Полоса точного приземления
Шрифт:
– Но, дорогой мой, ведь увидели, когда уж разгорелось, - терпеливо настаивал Белосельский.
– А по сигнализатору пораньше спохватились бы.
– На сколько? На пять секунд? На десять? На двадцать?
– Не знаю. Думаю, побольше… А если и на двадцать или на десять,, то пожар - это пожар: каждая секунда дорого стоит.
И все-таки поговорка о победителях, которых не судят, видимо, оставалась в силе. Кедрова умеренно пожурили на летном разборе, а дальше, чем в более высокие сферы, со ступеньки на ступеньку, переходило обсуждение происшествия, тем в более благоприятных для Кедрова тонах оно протекало. В самом деле: люди целы и невредимы, самолет посажен без царапинки, сам объект испытания - форсированный двигатель, на который возлагались большие надежды, - оказывается, ни в малейшей степени не скомпрометирован. Чего же
Но сразу после разбора официального последовал еще один, на сей раз неофициальный. «Гамбургский счет» - называл его Белосельский. Иногда этот разбор бывал и пожестче официального. Особенно если герой дня не проявлял должного понимания того, что ему пришлось выслушать. Так было и на сей раз. Нет, вслух Кедров ни словом не возражал, но выражение его лица!..
Первым прокомментировал выражение его лица Аскольдов:
– Ты, похоже, на нас облокотился…
– Зачем!.. Но, извините, Александр Филиппович, машина-то у меня цела, - спокойно ответил Кедров.
Сказано это было с упором на «у меня». Аскольдов потемнел лицом.
– Ниже пояса, - тоном спортивного комментатора констатировал Нароков.
– Так не надо, - веско сказал Федько.
– Не надо так!
– Видите ли, мой молодой друг!
– обратился к Кедрову на «вы» (признак тревожный!) Белосельский.
– Видите ли, тут ведь дело в принципе, а не только в том, цела машина или не цела. Вы смотрели фильм «Процесс о трех миллионах»? Хотя, что я спрашиваю! Вас же на свете не было… Прекрасный фильм. С Кторовым, с Ильинским. Постановка Протазанова… Так вот, там в конце картины Ильинский говорит воришке, который у него перчатки спереть норовил: «Важны не перчатки. Важен священный принцип собственности!» Поняли? Принцип!
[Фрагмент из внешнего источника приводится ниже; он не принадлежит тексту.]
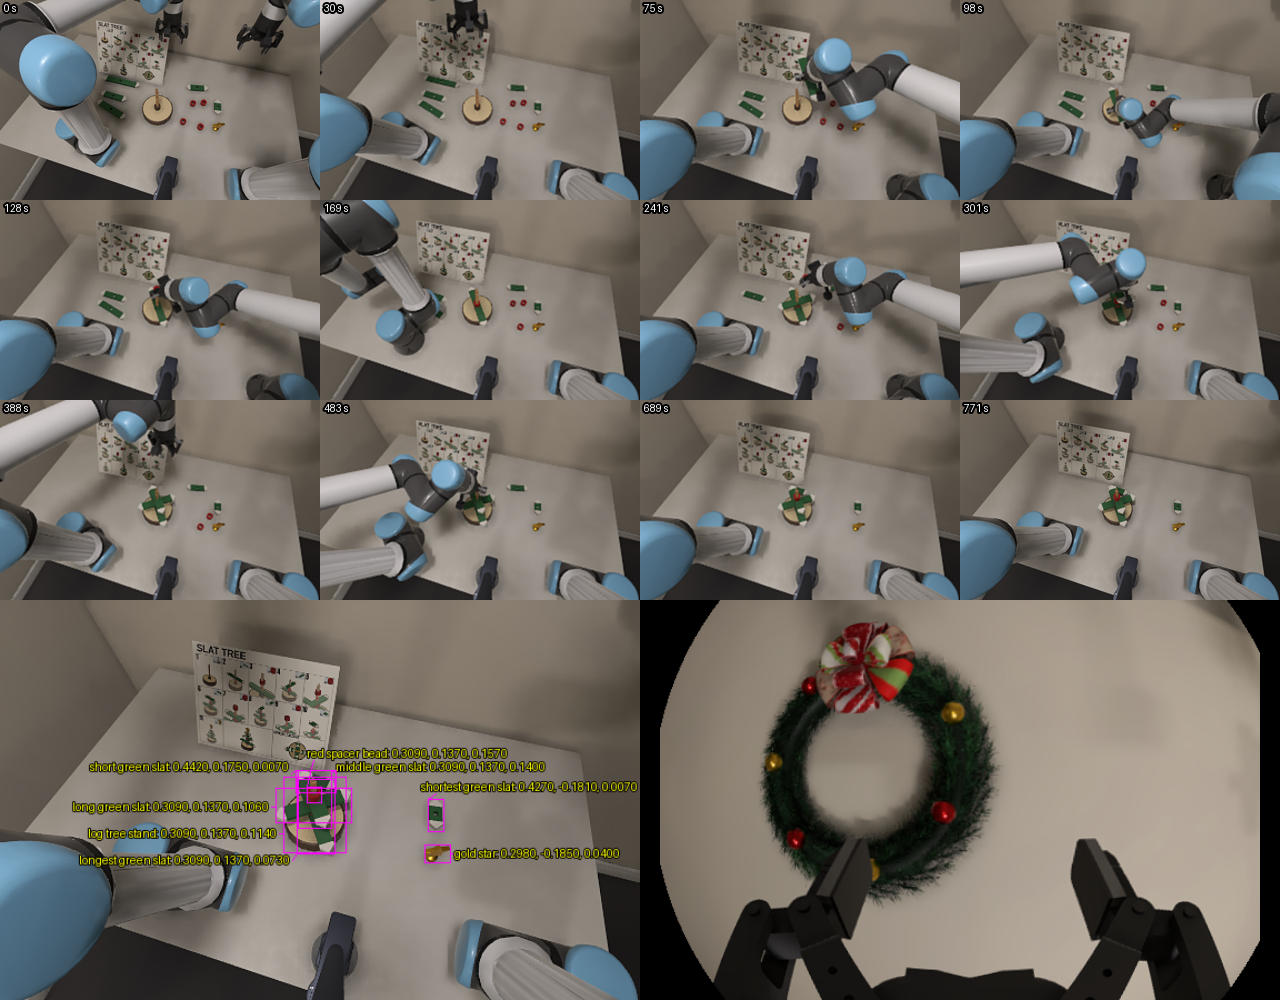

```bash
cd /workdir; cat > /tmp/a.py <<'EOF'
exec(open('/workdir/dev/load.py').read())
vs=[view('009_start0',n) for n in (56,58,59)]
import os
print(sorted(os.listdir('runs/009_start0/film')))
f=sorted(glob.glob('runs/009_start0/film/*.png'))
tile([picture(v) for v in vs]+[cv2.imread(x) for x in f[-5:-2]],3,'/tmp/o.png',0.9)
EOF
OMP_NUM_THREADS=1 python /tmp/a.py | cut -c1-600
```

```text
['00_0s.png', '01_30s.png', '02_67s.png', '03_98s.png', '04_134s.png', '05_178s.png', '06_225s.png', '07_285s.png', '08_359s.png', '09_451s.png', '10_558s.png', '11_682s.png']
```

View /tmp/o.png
– Нет, Алексаныч. Ильинский в конце фильма это только повторяет, - уточнил Нароков.
– А в начале, когда Ильинский… То есть вор Тапиока, которого Ильинский играет, сам у какого-то буржуя перчатки вытащил, вот тогда этот буржуй ему и говорит, про принцип. А Тапиока потом…
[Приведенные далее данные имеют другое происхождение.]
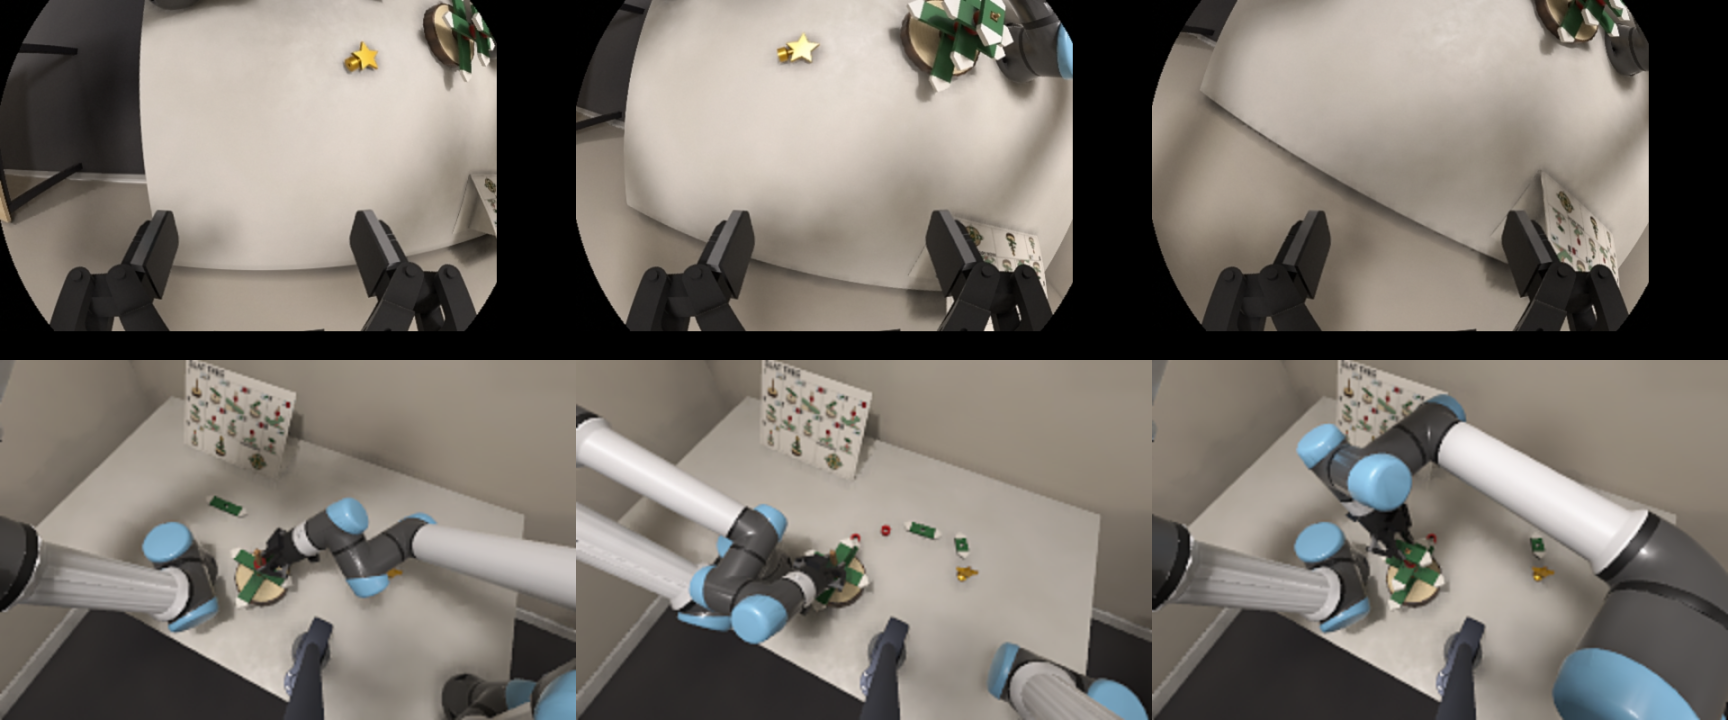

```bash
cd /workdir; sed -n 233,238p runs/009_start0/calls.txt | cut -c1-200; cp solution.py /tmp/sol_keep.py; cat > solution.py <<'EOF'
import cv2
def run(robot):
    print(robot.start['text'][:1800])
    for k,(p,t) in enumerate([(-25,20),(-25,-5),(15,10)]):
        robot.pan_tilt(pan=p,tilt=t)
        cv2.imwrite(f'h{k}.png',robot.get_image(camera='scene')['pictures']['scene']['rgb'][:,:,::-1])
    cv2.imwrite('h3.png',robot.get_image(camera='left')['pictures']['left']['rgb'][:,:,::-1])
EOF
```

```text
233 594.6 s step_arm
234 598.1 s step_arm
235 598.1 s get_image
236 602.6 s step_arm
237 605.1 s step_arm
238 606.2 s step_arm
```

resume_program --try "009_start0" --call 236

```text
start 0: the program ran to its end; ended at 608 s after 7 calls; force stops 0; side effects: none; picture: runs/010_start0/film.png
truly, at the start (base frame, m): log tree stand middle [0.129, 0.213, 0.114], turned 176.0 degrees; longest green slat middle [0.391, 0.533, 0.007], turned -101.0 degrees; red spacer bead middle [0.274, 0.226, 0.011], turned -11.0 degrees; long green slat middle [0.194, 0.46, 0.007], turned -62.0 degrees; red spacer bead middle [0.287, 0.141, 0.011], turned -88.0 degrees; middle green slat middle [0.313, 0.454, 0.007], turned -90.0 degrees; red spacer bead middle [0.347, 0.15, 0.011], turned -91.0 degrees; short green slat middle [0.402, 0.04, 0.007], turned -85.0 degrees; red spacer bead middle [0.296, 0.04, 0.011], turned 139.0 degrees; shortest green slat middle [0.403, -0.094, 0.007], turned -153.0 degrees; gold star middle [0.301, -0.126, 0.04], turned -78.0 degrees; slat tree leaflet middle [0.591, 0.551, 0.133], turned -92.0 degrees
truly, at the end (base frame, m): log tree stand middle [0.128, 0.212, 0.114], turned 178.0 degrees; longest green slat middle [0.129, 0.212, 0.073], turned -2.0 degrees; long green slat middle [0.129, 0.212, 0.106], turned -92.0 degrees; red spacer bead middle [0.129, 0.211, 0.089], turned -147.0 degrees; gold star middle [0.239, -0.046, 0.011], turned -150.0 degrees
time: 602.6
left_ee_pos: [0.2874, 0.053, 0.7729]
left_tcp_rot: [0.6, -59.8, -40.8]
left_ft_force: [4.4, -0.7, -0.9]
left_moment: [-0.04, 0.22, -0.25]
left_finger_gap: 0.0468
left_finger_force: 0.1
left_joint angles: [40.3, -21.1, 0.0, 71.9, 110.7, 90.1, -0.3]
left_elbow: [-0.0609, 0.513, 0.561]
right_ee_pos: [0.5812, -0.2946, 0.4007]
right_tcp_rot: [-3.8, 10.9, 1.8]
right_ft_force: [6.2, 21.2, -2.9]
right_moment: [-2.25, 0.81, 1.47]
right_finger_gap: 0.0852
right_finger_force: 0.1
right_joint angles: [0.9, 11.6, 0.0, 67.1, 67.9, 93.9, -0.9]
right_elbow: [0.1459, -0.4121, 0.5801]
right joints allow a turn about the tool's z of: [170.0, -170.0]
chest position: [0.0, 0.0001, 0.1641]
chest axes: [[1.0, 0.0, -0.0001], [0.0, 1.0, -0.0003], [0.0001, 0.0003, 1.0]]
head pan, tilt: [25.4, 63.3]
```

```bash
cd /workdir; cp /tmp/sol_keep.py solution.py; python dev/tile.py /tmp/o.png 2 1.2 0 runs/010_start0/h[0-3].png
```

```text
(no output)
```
Белосельский не стал возвращать разговор к исходной теме. Все, что он хотел сказать, было сказано. Имеющий уши да слышит.
Глава 7
Решено было, что летчиков, назначенных в облет «Окна», Литвинов сначала провезет в носовой, штурманской кабине, до сего момента прочно оккупированной Федей Гренковым. Там, на втором, дублирующем, экране, можно было увидеть в точности то же самое, что на экране летчика.
А после такого ознакомления каждый из участников облета пересядет за штурвал, в положенную ему по штату пилотскую кабину и, оставив Литвинова на земле, далее будет действовать самостоятельно.
Первым в ознакомительный облет пошел Белосельский.
Устраиваясь в носовой кабине, он ворчал: вот, мол, дожил - не сам летит, а возить его будут! Катать! И вообще: что это за кабина, в которой нет ни ручки, ни штурвала, ни педалей!… Ворчание это было адресовано в основном публике, в данный момент представленной Лоскутовым и Гренковым. Свои вариации Белосельский исполнял чисто механически, голова его в это время была занята другим. Он осматривался в кабине - хотя и действительно бесштурвальной, но достаточно насыщенной всяким другим оборудованием, мысленно выделял из этого оборудования то, что относилось к «Окну», проигрывал свои действия в предстоящем полете («Вот общий тумблер питания… Центровка отметки… Регулировка яркости…»)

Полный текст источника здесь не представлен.